Le phare de Trafalgar, qui avait toisé la célèbre bataille maritime entre les flottes franco-espagnoles et anglaises, en 1805, a gardé toute sa force symbolique.
A ses pieds, assis religieusement dans l’attente du coucher de soleil, ils sont des dizaines, tous les soirs, à admirer la vue.
A
perte d’horizon, tant vers Cadix qu’Algesiras, s’étend une des rares côtes
sauvages espagnoles épargnées par les balafres immobilières.
«C’est un paradis qui attire du monde, on fera tout pour le protéger», s’emporte Rafael Quiros, le maire de Barbate, une des municipalités gérant une portion de ce littoral.
«Monstres». Car ce lieu virginal serait menacé. Non par des lotissements côtiers, mais par des moulins à vent hérissés sur la mer. L’ennemi : un projet de parc offshore, supervisé par le gouvernement central, et constitué de 273 éoliennes au large de la province gaditane.
Les engins seraient
situés à au moins 10 kilomètres de la côte mais, étant donné leur envergure
(170 mètres de hauteur), on est persuadé ici que leur installation aurait un
effet irréparable sur la beauté du site.
«D’ici, on voit le Maroc par beau temps. Alors, ces monstres à hélice, pensez bien comme ils nous gâcheraient la vue. On ne se laissera pas faire !»Rafael Quiros n’est pas seul dans ce combat.
Ses homologues des municipalités voisines de Vejer et de Conil font partie de la fronde. Et aussi les associations de quartier, les cofradías (confréries) de pêcheurs, les syndicats, tous réunis en une plateforme citoyenne.
«La mer de Trafalgar sans éoliennes» : ce slogan en lettres rouges, sur fond de mer bleu-azur, barre une affiche collée sur les murs de Barbate ou Conil, et tout au long des plages environnantes.
A Barbate, petit port de 22 000 habitants, vivant depuis des siècles de la pêche au thon - et du trafic du haschisch venant du Maroc -, les pêcheurs sont les plus véhéments. «Le système des quotas a déjà mis au chômage des dizaines d’entre nous, enrage Antonio, un des doyens de la confrérie. Si on nous impose ces éoliennes, c’est notre fin.»
Pour eux, l’érection des moulins à vent - après perforation dans les fonds marins sur 15 à 20 mètres de profondeur - modifierait les trajets des thons et les ferait disparaître de la zone.
Ce projet s’inscrit dans un vaste plan.
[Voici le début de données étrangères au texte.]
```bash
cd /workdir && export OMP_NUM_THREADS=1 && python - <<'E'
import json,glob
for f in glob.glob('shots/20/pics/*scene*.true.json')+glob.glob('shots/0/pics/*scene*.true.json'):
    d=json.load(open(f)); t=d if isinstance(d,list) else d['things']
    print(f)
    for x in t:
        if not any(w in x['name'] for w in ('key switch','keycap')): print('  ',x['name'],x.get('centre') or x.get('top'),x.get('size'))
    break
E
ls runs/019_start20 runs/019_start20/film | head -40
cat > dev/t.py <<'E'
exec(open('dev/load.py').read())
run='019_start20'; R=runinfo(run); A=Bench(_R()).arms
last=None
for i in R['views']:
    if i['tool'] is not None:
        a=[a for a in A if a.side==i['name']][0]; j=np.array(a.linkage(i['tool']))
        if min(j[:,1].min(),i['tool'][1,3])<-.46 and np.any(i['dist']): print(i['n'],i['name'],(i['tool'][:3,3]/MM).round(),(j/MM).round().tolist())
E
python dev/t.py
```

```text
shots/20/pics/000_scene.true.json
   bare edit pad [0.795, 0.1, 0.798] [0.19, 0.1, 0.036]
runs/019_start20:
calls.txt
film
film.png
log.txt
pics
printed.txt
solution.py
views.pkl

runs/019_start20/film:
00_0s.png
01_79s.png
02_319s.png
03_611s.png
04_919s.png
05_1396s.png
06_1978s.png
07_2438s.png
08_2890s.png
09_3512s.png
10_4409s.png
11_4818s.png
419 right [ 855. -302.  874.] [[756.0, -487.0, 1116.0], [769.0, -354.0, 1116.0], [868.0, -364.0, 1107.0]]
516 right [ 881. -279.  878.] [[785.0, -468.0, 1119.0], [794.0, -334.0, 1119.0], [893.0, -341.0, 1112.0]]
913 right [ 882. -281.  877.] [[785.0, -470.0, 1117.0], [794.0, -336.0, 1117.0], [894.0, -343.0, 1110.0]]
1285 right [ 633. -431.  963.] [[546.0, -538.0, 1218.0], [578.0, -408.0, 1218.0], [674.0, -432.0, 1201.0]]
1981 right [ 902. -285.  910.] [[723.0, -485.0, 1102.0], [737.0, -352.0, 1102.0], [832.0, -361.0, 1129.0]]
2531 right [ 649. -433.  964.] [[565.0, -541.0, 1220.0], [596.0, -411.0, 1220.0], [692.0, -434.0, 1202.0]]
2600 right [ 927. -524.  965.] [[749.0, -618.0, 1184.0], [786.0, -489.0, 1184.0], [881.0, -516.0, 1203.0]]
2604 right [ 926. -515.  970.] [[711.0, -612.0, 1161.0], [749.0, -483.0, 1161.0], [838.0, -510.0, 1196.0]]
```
Au total, 31 parcs éoliens offshore sont prévus le long des côtes espagnoles, en Galice, en Catalogne et en région valencienne. Près de la moitié se concentre autour de Cadix, dans la zone du détroit de Gibraltar, qui bénéficie de fonds sous-marins propices et où les vents sont puissants.
Efficaces. Dans le nord de l’Europe, au Danemark surtout, les parcs éoliens offshore ont montré leur efficacité. Ils ont tout pour séduire les autorités espagnoles : sur la Péninsule, qui a fait de l’éolien une de ses vertus cardinales (la plus grande puissance installée d’Europe, derrière l’Allemagne), les meilleurs sites sont déjà occupés et la saturation menace.
Or le gouvernement Zapatero, qui milite pour les énergies renouvelables, ne jure que par les moulins à vent. Avec d’autant plus de force que la facture énergétique du pays est lourde et que les socialistes espagnols entendent réduire l’apport du nucléaire - 20 % aujourd’hui.
Les 31 parcs éoliens offshore devraient ainsi générer 2 800 mégawatts, soit l’équivalent de trois centrales.
Ces éoliennes sont prévues pour 2012, mais leur emplacement se joue dès maintenant. Des géants nationaux du «renouvelable», tels Iberdrola, Enerfin ou Acciona, qui planchent sur la question depuis 2003, disposent d’une technologie au point, et devraient commencer à perforer dans les fonds marins d’ici deux ans. La validation des zones privilégiées est imminente.
D’où la levée de boucliers de certaines municipalités et des groupes de pêcheurs. A Castellon, la confrérie locale n’hésite pas à avertir que les éoliennes signeront leur arrêt de mort.
Moindre mal. Les écologistes, eux, sont dans l’embarras. D’un côté, ils craignent que ces géants à vent perturbent la faune et la flore marines, et affecte les migrations d’oiseaux.
De l’autre, ils y voient un moindre mal : l’éolien est souhaitable, davantage en mer que sur terre. «Les moulins à vent, dit-on à Ecologistas en acción, sont bien moins agressifs contre la nature que les pêcheurs.»
Les écologistes, dont une majorité appuie les parcs off-shore, exigent toutefois des «études préalables sérieuses» pour évaluer l’impact sur les «sites protégés» et la vie animale.